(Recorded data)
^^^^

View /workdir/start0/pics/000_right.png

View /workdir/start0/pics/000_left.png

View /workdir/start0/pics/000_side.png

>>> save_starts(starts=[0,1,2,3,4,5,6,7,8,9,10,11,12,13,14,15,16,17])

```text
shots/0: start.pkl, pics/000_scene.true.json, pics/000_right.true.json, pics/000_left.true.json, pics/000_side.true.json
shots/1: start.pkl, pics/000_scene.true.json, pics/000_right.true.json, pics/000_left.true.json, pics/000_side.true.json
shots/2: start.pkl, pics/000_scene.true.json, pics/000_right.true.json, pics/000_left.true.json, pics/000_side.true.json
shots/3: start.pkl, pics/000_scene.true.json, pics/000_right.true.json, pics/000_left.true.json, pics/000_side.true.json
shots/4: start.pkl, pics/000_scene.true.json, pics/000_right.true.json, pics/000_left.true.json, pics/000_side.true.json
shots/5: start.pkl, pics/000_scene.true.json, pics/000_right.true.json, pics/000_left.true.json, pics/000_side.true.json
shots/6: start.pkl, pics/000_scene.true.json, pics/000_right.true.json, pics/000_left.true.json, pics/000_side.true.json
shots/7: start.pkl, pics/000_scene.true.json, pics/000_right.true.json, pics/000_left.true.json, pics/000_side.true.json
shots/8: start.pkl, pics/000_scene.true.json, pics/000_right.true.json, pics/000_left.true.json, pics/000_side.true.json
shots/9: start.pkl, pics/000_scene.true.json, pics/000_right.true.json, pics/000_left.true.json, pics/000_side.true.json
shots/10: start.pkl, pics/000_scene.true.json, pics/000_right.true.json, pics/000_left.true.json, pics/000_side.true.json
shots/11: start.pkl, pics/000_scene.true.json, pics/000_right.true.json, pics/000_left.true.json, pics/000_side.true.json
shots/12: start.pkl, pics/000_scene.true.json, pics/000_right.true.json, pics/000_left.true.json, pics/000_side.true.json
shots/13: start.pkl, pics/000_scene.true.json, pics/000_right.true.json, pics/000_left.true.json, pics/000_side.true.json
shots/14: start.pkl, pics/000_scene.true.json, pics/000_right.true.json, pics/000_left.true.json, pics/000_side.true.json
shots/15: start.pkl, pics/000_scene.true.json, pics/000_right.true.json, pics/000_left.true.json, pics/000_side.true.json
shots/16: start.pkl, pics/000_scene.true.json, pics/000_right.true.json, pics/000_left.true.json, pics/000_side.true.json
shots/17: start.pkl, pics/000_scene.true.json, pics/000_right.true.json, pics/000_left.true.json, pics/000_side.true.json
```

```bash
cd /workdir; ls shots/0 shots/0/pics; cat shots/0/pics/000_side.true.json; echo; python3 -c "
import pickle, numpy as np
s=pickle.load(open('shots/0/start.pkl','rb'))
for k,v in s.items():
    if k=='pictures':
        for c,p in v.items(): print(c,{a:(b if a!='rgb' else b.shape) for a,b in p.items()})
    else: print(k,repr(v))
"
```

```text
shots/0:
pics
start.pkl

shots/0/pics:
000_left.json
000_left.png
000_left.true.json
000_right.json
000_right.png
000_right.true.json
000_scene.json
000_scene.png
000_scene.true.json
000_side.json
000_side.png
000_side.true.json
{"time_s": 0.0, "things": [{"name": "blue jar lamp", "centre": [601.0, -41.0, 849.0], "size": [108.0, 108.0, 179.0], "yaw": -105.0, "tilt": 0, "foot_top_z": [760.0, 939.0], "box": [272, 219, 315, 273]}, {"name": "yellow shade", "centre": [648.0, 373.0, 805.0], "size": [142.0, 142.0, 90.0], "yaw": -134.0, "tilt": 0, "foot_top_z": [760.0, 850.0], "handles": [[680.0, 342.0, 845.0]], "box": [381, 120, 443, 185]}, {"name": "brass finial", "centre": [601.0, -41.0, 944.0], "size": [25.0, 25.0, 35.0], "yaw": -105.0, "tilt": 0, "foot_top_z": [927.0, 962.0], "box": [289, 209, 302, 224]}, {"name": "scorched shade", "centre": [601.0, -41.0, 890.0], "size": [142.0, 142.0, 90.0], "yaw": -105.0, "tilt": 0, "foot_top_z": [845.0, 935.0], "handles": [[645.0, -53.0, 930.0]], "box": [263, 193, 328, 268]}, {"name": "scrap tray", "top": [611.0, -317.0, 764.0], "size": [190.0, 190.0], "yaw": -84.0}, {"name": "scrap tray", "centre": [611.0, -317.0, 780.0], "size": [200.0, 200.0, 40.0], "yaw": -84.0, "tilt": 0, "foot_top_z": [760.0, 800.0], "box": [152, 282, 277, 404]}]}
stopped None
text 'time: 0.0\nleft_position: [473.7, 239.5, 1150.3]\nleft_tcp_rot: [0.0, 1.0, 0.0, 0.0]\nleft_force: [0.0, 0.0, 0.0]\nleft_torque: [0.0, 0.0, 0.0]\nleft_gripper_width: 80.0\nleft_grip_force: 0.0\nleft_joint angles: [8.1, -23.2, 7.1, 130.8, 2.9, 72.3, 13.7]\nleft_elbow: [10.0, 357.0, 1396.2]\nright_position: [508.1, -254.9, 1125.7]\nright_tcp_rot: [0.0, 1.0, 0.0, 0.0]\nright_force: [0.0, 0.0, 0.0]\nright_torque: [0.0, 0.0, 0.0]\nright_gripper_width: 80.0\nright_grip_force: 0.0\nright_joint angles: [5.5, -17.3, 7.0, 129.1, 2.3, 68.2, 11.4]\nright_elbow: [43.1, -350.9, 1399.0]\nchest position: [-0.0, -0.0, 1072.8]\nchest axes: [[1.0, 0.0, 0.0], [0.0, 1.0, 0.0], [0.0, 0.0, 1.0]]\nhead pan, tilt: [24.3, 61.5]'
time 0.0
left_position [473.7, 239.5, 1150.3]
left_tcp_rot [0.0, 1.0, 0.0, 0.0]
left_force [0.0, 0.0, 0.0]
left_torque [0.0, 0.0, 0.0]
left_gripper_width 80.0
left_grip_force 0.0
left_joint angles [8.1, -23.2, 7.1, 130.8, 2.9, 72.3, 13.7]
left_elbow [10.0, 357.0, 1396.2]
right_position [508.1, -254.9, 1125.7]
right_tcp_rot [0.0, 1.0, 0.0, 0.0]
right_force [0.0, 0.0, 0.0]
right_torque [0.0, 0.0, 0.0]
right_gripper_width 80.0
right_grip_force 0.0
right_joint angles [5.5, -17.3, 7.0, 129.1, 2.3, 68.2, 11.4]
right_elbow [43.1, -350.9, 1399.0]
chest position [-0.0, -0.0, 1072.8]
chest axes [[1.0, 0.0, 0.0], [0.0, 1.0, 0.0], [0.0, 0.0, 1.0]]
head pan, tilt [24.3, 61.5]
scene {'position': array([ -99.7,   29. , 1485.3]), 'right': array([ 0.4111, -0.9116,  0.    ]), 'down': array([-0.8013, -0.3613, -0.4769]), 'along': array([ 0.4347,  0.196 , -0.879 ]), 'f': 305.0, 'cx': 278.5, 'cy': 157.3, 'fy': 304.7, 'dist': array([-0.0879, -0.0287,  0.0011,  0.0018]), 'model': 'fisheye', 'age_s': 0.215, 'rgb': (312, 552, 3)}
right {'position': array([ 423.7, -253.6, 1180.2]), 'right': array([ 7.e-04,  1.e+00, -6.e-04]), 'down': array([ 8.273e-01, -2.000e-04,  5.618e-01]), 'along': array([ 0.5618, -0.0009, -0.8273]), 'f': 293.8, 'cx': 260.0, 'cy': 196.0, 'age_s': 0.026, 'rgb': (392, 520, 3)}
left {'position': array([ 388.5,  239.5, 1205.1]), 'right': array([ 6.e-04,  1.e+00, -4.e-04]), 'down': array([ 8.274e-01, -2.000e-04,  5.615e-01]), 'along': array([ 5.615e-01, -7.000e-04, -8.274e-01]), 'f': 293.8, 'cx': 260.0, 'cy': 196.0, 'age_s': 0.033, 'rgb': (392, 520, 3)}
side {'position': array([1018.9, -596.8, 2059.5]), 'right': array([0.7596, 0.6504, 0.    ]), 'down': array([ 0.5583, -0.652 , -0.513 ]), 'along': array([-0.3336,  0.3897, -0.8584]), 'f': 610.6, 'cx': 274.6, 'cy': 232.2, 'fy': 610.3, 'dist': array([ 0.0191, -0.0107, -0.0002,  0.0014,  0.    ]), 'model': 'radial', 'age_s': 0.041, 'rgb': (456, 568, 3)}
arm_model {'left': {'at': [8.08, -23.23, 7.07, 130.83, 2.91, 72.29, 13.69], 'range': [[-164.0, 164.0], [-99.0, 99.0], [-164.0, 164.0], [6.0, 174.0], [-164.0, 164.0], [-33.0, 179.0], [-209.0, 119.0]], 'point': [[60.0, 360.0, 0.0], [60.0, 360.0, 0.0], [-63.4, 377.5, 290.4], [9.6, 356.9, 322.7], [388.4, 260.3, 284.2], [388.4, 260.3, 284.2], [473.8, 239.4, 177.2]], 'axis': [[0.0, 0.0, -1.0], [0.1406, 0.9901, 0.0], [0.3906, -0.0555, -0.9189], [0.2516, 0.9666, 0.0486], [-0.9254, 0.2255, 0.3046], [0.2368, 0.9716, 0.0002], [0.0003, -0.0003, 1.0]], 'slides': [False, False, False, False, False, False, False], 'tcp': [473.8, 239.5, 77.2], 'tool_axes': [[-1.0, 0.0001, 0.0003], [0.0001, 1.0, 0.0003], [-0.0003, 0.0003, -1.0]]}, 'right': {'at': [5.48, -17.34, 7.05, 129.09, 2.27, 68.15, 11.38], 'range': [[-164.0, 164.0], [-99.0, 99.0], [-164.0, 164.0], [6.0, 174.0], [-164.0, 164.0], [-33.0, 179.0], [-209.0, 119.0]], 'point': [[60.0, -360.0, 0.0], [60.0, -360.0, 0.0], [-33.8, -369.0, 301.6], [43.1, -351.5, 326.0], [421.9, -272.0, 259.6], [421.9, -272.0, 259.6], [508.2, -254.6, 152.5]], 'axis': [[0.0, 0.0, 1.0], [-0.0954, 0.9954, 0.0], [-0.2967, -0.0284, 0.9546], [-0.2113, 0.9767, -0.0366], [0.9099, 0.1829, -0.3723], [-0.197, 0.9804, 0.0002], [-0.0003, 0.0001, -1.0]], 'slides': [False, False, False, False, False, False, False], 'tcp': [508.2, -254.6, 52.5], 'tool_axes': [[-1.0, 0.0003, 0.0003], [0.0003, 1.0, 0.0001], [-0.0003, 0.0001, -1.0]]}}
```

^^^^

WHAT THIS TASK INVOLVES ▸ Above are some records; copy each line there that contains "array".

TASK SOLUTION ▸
scene {'position': array([ -99.7,   29. , 1485.3]), 'right': array([ 0.4111, -0.9116,  0.    ]), 'down': array([-0.8013, -0.3613, -0.4769]), 'along': array([ 0.4347,  0.196 , -0.879 ]), 'f': 305.0, 'cx': 278.5, 'cy': 157.3, 'fy': 304.7, 'dist': array([-0.0879, -0.0287,  0.0011,  0.0018]), 'model': 'fisheye', 'age_s': 0.215, 'rgb': (312, 552, 3)}
right {'position': array([ 423.7, -253.6, 1180.2]), 'right': array([ 7.e-04,  1.e+00, -6.e-04]), 'down': array([ 8.273e-01, -2.000e-04,  5.618e-01]), 'along': array([ 0.5618, -0.0009, -0.8273]), 'f': 293.8, 'cx': 260.0, 'cy': 196.0, 'age_s': 0.026, 'rgb': (392, 520, 3)}
left {'position': array([ 388.5,  239.5, 1205.1]), 'right': array([ 6.e-04,  1.e+00, -4.e-04]), 'down': array([ 8.274e-01, -2.000e-04,  5.615e-01]), 'along': array([ 5.615e-01, -7.000e-04, -8.274e-01]), 'f': 293.8, 'cx': 260.0, 'cy': 196.0, 'age_s': 0.033, 'rgb': (392, 520, 3)}
side {'position': array([1018.9, -596.8, 2059.5]), 'right': array([0.7596, 0.6504, 0.    ]), 'down': array([ 0.5583, -0.652 , -0.513 ]), 'along': array([-0.3336,  0.3897, -0.8584]), 'f': 610.6, 'cx': 274.6, 'cy': 232.2, 'fy': 610.3, 'dist': array([ 0.0191, -0.0107, -0.0002,  0.0014,  0.    ]), 'model': 'radial', 'age_s': 0.041, 'rgb': (456, 568, 3)}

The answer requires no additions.